With Cyprus now down in the mix too, the Eurozone debt crisis has been weighing heavily on most investors. Many investors are looking for ways to isolate themselves from the debt crisis. You will want to try to do the same, but you should also try to look for opportunities you can take advantage of. You don’t necessarily need to avoid investing in European-based firms. Some companies operating out of the Eurozone may actually make great investments!

Choosing Companies to Invest in

You can’t ignore the Eurozone debt crisis when you are making your investment decisions. Here are some factors that you will want to keep in mind when you create your investing strategy.

Find Companies Doing Business outside the Eurozone

Many European companies are doing very well in spite of the debt crisis. Sarah Ketterer is one of the managers with Causeway International Value. She used a very simple but effective business model to reduce her risk and increase revenues. She focused primarily on investing in companies that do a substantial amount of business outside of the Eurozone.

Ketterer and her partners realized substantial returns with these investments. You can use the same approach. Here are some firms that you will want to consider:

  • Kone. This firm makes elevators that they sell across the world. They have reached a large market in China, India and other Asian countries.
  • L’Oreal. This company sells the Nestle products. They reach customers all over the world. They are currently expanding in emerging markets with strong revenue potential.
  • Schneider Electric. Companies throughout the world are trying to build utility grids. Schneider Electric is building utility grid solutions that are sold all over the world.

There are many great companies in the Eurozone, but some of them are more closely attached to the debt crisis than others. You will reduce your risk considerably if you choose firms that are selling their products to a global audience.

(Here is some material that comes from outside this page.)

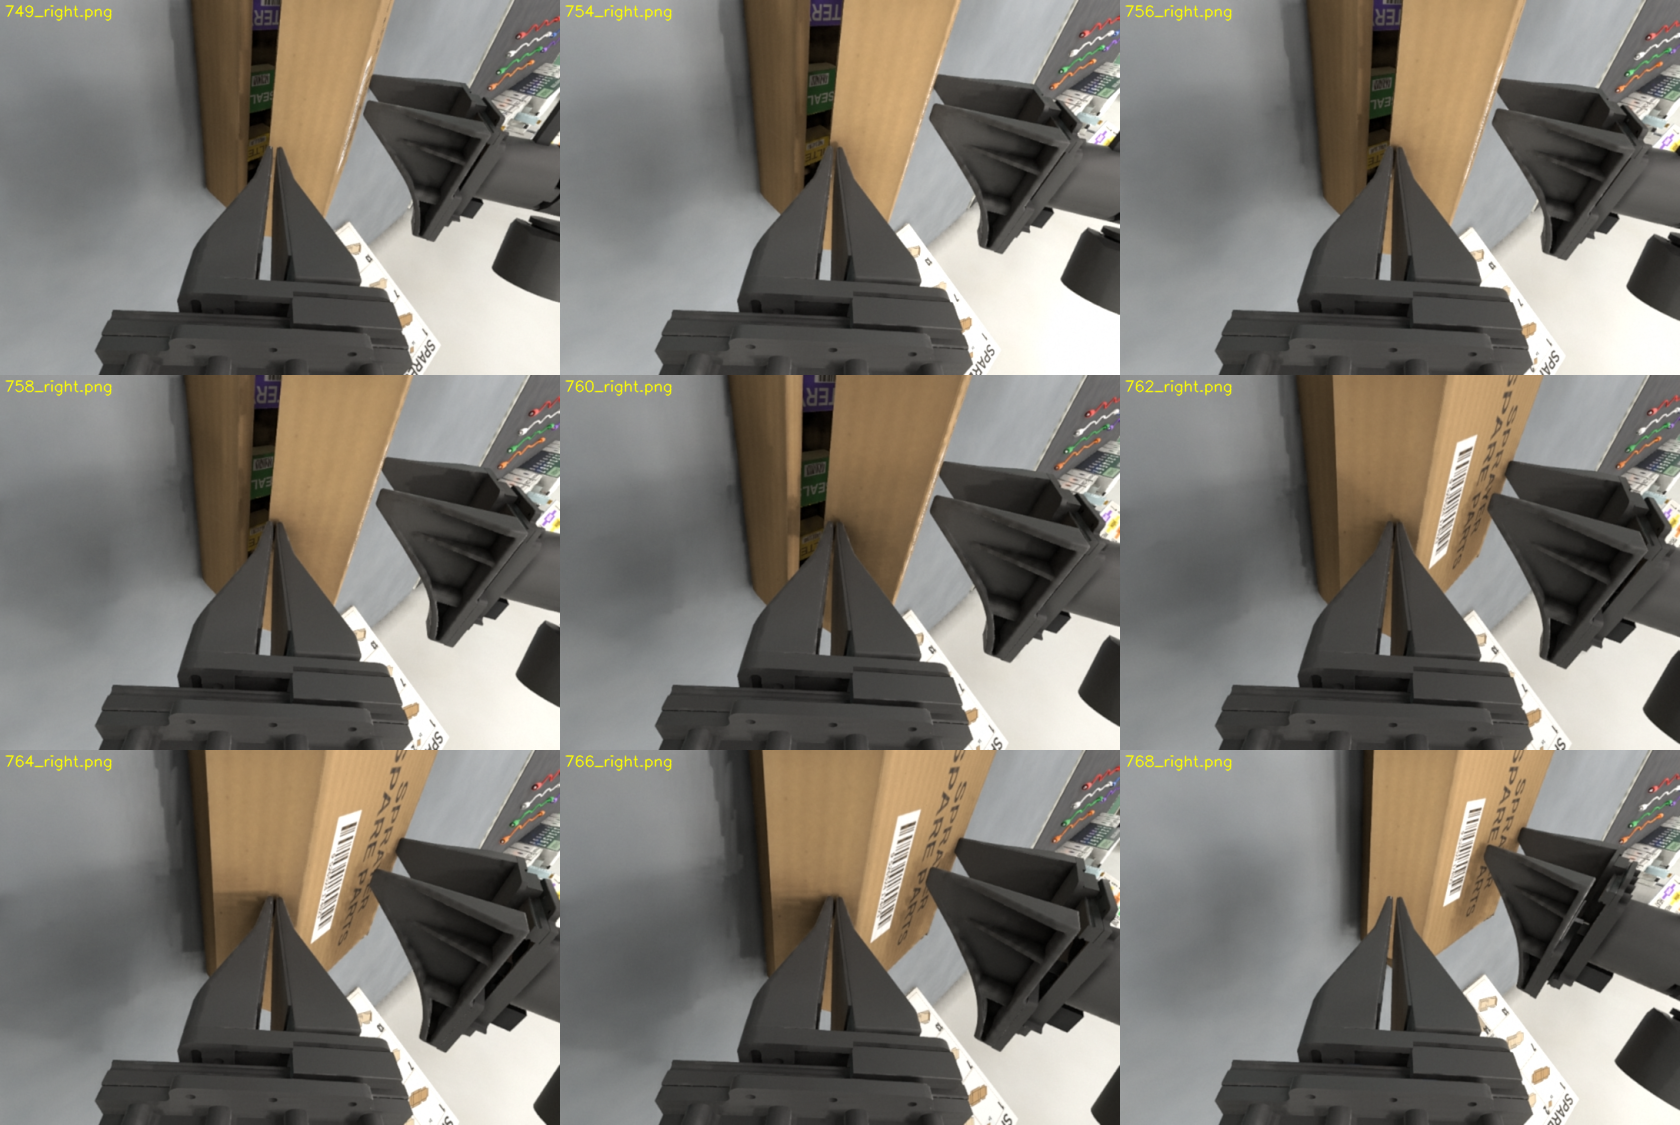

Find More Innovative Companies

The most successful companies are the ones that have the most innovative solutions. You will need to find companies that are more innovative and have more long-term revenue potential. Companies such as Dassault Systems provide 3D printing technology that can revolutionize industries throughout the world. These are the types of companies you may want to consider investing in.

Think About the Eurozone When Investing

The Eurozone debt crisis has been a major concern for many investors throughout the world. Unfortunately, the crisis doesn’t appear to be going away anytime soon. You will need to change your investing strategy to respond to the Eurozone’s debt crisis.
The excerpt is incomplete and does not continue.